Il faut, pour que triomphe le pouvoir absolu, réduire les fantasmes à néant, car ils se présentent comme les plus dangereuses des pensées

Terry Gilliam, ex-membre des Monty Python, a critiqué le film 1984 de Michael Radford en disant que ce n’était qu’un 1984 et ½, une façon de dire que si, lui, il devait adapter le livre de George Orwell (1948), il franchirait un véritable pas au-delà de ce que laisse entendre ce livre. Pour décrire ce pas de la façon la plus succincte, on peut dire que le livre d’Orwell et ses différentes adaptations antérieures à 1984 portent sur une tentative de contrôle absolu de la pensée, tandis que la question posée par Brazil est celle d’une tentative de contrôle absolu du fantasme, une dimension de la pensée qui n’est pas exactement la même chose que ce qui est considéré comme la pensée dans le livre d’Orwell.
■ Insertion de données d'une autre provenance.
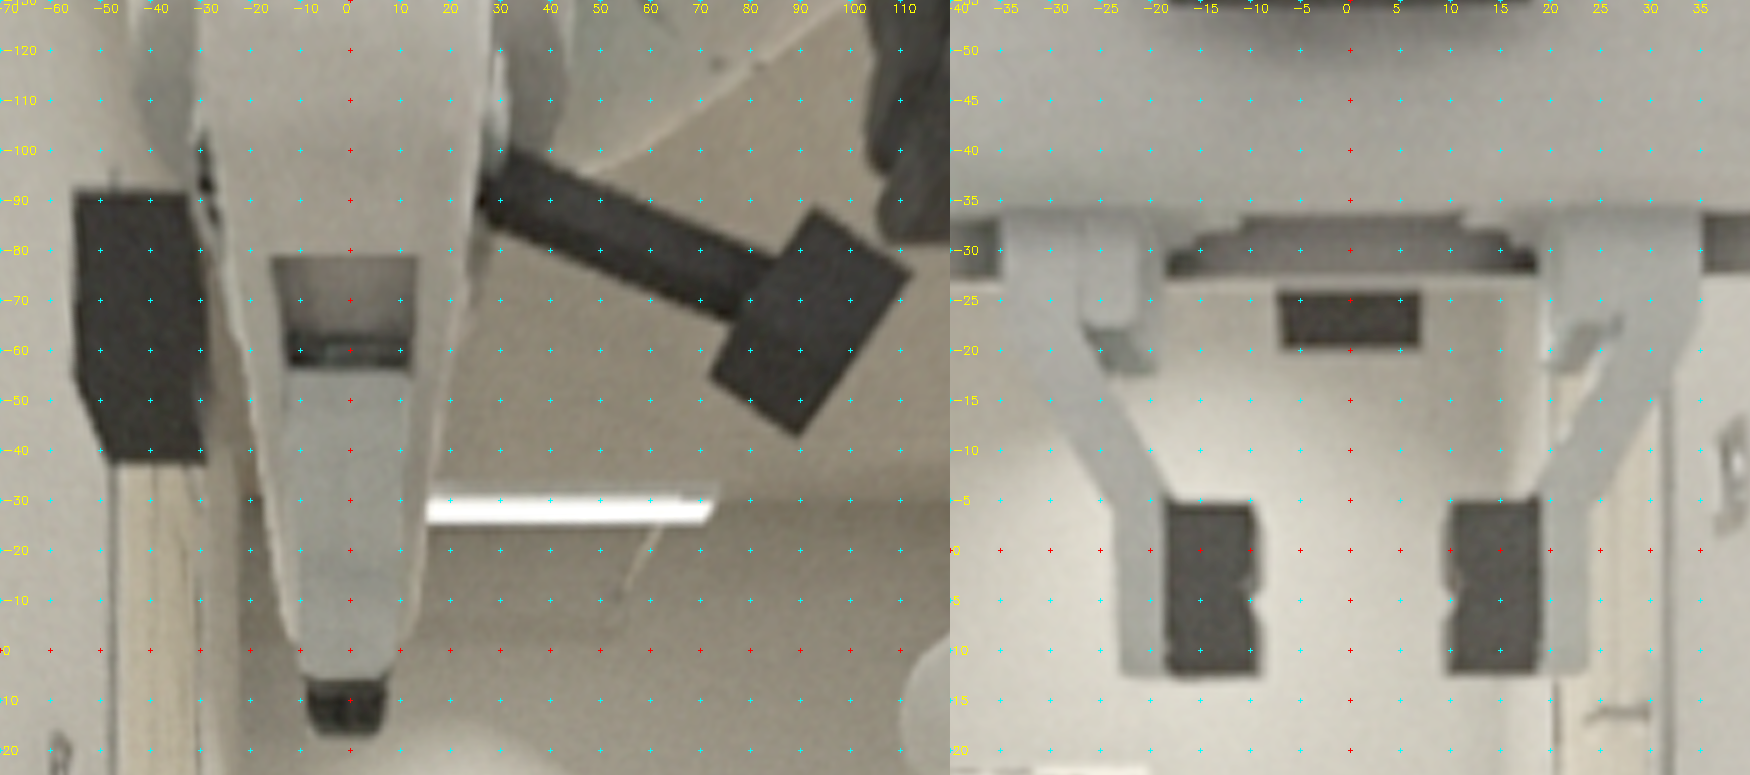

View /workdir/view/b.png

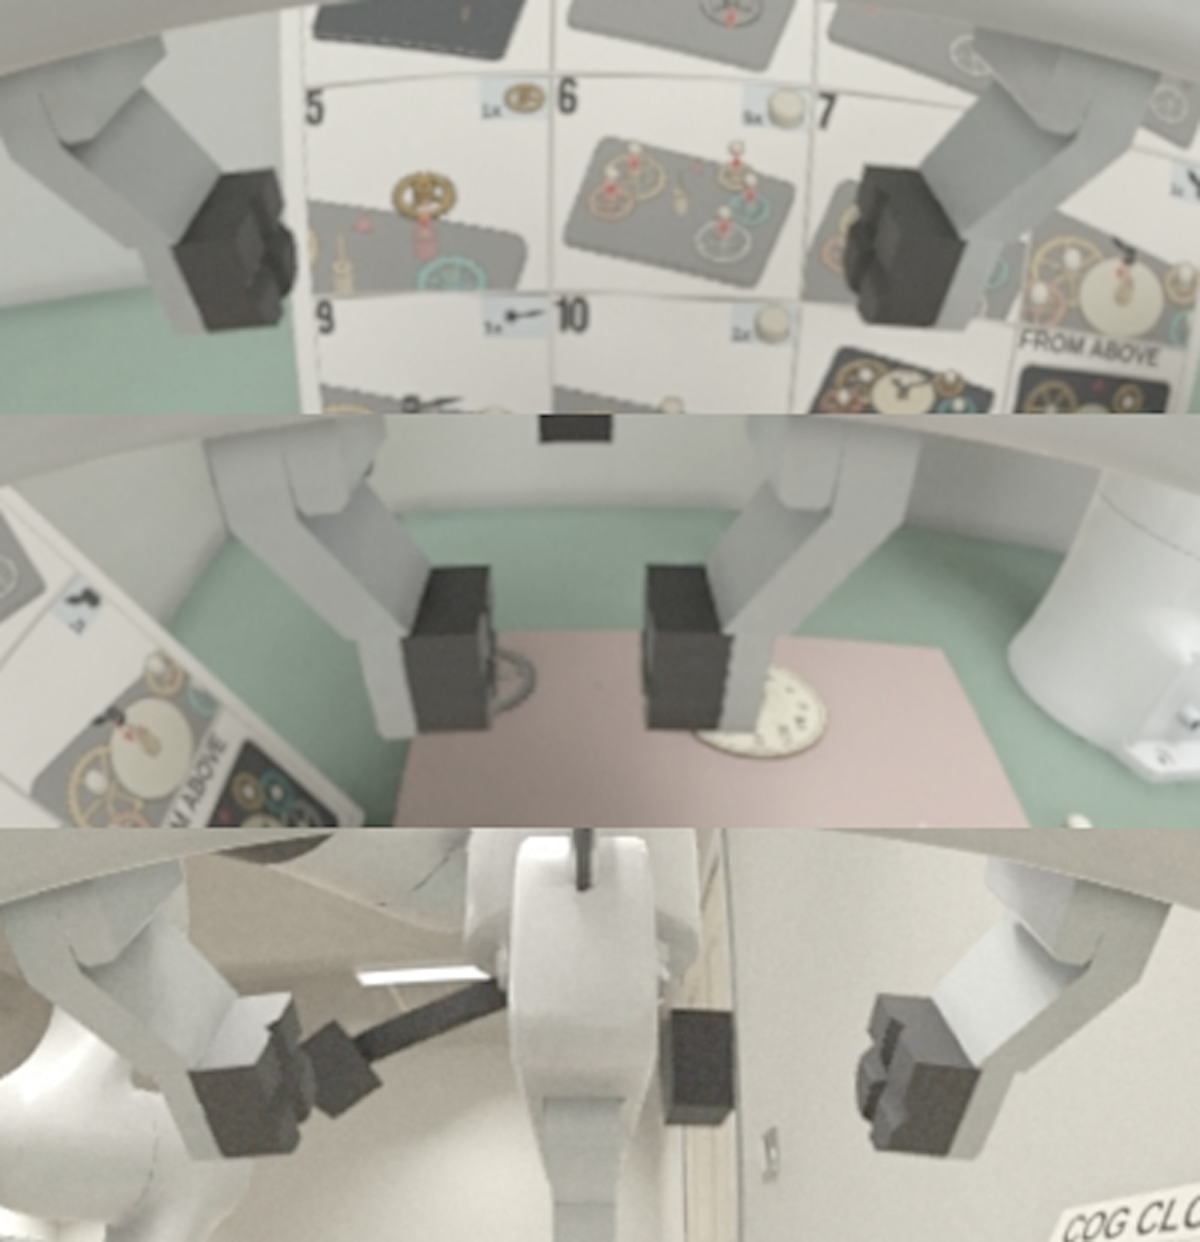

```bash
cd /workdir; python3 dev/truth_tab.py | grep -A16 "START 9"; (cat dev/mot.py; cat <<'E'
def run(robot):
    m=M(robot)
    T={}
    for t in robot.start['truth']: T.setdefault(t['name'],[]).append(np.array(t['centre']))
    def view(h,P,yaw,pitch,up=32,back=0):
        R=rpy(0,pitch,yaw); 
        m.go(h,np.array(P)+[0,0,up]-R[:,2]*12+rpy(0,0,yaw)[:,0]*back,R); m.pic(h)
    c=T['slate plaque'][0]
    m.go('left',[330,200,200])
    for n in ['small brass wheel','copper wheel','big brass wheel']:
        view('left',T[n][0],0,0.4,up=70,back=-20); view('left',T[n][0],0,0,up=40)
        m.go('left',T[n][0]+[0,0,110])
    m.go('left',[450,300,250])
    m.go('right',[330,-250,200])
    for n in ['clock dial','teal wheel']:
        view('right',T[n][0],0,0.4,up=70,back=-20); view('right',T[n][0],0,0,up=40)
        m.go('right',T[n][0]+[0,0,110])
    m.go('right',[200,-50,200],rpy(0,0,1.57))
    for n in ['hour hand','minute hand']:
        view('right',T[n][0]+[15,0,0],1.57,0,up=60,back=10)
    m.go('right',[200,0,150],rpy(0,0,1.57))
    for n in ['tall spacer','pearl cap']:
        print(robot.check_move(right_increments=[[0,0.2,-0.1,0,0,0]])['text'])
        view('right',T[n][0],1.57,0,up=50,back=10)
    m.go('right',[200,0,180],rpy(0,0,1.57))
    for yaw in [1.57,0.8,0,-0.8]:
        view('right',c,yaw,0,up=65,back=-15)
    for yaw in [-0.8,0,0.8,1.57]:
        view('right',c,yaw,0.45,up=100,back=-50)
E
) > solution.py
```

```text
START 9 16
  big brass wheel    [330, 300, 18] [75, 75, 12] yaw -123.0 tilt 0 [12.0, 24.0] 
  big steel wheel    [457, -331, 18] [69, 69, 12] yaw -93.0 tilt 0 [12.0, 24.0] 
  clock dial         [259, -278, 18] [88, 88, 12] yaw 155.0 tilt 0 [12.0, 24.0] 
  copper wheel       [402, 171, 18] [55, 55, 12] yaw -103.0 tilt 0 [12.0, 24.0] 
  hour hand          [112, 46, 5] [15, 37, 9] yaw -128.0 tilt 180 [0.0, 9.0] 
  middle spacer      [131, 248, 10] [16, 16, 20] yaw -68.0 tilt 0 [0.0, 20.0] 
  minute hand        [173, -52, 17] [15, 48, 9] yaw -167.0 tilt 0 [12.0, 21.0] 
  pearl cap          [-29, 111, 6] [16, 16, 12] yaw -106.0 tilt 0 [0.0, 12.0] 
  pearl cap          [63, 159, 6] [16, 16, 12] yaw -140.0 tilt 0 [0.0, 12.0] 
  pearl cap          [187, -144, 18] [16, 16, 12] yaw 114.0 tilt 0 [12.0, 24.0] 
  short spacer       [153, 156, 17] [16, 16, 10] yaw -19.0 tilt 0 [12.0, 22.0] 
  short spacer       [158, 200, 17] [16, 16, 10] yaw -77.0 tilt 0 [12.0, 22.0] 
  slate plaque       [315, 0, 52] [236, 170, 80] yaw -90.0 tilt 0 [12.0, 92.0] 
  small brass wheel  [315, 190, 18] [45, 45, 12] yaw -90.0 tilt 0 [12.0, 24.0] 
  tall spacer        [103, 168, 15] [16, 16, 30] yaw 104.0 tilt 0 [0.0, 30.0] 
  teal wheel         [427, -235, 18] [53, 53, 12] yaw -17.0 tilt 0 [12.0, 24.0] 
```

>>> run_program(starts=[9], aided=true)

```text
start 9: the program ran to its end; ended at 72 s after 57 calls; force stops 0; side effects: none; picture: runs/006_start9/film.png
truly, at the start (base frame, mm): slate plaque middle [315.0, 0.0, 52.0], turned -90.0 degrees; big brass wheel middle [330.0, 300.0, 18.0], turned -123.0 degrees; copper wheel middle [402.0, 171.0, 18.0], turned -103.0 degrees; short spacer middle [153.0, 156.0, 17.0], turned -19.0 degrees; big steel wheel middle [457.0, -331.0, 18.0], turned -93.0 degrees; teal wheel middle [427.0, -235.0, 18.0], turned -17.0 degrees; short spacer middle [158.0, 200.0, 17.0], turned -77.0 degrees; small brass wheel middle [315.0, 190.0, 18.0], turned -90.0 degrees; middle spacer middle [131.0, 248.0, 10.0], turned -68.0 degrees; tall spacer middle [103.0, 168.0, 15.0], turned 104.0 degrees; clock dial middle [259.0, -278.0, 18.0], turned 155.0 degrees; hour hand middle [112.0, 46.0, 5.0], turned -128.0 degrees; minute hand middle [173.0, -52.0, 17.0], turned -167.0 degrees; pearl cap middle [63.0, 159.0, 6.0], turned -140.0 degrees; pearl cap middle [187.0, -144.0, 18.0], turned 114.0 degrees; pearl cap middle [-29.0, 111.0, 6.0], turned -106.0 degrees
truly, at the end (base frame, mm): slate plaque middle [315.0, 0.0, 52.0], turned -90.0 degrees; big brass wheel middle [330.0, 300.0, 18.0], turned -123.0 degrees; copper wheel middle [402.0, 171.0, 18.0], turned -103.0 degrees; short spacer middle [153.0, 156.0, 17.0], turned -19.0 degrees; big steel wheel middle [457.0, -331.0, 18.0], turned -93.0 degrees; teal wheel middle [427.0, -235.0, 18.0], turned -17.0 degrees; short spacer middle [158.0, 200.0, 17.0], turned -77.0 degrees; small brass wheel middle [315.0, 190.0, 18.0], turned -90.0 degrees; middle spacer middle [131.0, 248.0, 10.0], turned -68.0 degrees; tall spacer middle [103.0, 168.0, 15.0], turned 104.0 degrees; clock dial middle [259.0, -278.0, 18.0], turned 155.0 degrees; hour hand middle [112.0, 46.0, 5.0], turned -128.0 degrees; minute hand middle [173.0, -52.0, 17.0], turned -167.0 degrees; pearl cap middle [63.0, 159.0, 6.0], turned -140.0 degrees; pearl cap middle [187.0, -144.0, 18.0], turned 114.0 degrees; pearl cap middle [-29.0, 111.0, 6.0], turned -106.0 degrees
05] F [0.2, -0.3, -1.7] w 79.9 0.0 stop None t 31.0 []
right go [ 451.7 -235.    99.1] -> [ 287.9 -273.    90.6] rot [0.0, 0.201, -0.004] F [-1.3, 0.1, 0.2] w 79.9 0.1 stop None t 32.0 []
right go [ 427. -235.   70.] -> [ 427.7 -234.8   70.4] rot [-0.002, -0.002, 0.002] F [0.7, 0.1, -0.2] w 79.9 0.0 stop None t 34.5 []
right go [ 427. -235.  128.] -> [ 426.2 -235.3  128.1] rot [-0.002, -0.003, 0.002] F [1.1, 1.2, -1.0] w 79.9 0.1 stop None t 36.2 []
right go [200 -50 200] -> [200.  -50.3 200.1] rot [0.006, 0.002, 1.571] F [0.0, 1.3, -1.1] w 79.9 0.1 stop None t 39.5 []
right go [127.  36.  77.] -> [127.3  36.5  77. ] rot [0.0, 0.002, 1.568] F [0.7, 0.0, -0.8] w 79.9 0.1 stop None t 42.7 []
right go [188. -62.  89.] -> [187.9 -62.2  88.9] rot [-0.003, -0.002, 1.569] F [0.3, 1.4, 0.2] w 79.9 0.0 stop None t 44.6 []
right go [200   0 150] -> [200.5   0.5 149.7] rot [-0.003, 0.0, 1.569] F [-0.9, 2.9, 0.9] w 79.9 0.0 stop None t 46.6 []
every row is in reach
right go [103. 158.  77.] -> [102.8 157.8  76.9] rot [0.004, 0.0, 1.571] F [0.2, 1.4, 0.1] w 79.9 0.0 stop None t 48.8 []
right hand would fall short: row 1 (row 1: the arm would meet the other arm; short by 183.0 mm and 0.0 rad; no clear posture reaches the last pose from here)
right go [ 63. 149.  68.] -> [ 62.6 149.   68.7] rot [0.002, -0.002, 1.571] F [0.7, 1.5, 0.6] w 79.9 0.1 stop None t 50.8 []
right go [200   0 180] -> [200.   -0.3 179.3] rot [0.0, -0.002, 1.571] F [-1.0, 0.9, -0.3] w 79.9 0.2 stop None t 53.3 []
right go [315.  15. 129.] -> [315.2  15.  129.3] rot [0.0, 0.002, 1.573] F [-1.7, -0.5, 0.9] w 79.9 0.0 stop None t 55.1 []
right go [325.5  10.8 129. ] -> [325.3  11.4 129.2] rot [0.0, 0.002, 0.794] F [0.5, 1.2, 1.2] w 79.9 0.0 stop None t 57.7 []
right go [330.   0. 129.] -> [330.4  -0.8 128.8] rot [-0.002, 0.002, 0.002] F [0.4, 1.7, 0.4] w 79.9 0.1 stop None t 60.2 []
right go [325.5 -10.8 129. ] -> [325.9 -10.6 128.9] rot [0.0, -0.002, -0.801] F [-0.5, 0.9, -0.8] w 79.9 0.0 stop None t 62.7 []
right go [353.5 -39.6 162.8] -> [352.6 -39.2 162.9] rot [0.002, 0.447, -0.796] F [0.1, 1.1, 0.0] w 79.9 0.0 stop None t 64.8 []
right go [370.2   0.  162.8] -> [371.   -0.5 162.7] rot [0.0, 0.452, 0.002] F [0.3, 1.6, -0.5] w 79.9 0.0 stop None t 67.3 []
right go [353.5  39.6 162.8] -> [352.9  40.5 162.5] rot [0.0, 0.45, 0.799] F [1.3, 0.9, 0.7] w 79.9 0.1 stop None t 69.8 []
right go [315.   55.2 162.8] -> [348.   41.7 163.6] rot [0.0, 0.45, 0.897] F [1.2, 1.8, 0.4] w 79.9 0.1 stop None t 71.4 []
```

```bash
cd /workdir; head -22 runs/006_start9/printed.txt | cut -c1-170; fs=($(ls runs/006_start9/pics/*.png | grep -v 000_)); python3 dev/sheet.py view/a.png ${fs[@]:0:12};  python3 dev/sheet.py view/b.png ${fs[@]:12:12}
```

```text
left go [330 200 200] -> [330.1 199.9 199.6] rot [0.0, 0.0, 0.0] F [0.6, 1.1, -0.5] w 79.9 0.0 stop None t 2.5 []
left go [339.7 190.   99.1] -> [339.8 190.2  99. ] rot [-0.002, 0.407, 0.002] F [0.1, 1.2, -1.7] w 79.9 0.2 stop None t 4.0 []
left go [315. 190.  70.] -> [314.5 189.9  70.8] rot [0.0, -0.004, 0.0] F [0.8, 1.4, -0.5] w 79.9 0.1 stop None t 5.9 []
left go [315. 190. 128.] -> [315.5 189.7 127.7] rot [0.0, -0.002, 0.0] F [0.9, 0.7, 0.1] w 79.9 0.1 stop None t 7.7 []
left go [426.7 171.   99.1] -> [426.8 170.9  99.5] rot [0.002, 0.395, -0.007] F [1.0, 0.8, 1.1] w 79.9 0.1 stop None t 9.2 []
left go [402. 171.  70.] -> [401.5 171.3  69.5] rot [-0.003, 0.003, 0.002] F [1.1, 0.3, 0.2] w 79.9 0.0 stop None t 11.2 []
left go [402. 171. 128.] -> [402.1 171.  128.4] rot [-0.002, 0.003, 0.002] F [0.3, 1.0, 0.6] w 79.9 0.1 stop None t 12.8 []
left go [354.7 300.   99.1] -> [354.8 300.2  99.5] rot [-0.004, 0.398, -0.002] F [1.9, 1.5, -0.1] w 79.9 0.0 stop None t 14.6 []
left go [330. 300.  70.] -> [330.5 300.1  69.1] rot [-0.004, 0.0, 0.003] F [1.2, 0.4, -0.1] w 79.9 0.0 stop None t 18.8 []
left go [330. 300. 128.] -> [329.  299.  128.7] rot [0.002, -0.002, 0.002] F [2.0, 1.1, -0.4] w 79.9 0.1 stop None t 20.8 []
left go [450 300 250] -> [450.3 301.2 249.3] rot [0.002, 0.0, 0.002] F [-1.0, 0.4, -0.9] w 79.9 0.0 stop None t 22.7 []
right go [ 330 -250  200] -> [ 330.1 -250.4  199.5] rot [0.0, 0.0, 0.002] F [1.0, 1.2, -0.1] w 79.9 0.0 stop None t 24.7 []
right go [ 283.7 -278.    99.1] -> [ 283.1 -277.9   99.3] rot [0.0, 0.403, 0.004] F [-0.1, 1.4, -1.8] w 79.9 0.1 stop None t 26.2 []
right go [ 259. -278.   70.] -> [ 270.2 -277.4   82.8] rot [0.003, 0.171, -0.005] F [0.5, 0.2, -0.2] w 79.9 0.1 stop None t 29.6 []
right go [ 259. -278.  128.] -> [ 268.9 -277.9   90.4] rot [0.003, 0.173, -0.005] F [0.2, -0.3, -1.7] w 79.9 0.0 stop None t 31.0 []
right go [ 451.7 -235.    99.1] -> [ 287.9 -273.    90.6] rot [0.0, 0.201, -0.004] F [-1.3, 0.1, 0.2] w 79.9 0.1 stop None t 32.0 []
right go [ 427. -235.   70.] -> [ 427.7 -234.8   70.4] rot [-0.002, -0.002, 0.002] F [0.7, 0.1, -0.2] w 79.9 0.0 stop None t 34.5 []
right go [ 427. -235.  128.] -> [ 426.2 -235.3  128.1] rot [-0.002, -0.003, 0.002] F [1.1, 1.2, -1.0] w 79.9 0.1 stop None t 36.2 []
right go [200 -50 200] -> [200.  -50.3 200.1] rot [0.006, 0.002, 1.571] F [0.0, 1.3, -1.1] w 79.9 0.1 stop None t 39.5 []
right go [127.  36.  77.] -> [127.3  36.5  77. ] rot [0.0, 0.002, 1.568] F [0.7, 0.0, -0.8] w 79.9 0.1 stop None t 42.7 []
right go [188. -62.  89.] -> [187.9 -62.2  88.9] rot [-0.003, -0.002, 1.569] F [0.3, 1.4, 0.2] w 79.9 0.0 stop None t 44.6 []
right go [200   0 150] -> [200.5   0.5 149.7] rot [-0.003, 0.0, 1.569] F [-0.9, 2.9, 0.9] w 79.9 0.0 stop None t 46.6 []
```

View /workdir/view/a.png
Sam Lowry1, dans Brazil, laisse aller ses fantasmes comme Winston Smith, dans 1984, laisse aller ses pensées. Dans les deux cas, c’est considéré comme un crime. Les deux hommes se heurtent à un pouvoir omnipotent qui réussit à les anéantir (et avec eux leurs pensées, leurs fantasmes). On trouve dans les deux films le même schéma narratif : un bureaucrate rêveur qui rencontre une femme, tombe amoureux, se révolte avec elle, est réprimé par le pouvoir et subit la torture. Ils se terminent de la même façon : incapables de résister, les deux fonctionnaires finissent par disparaître en tant que personnes, et avec eux leurs pensées et leurs fantasmes (ce qui est le but recherché). Le film de Terry Gilliam est plus fou que celui de Michael Radford, souvent considéré comme académique, car pour un pouvoir, il est plus difficile de contrôler le fantasme ou le rêve que la pensée rationnelle. La réalité peut être décrite différemment, contestée ou contrariée, mais comment pourrait-on contester ou contrarier un fantasme ? Etant illogique par essence, il ne se prête à aucune mise en question rationnelle et ne peut pas non plus se soumettre à une injonction ou un commandement. Il résiste et ne peut s’effacer que dans une explosion – ce qui est abondamment montré dans Brazil.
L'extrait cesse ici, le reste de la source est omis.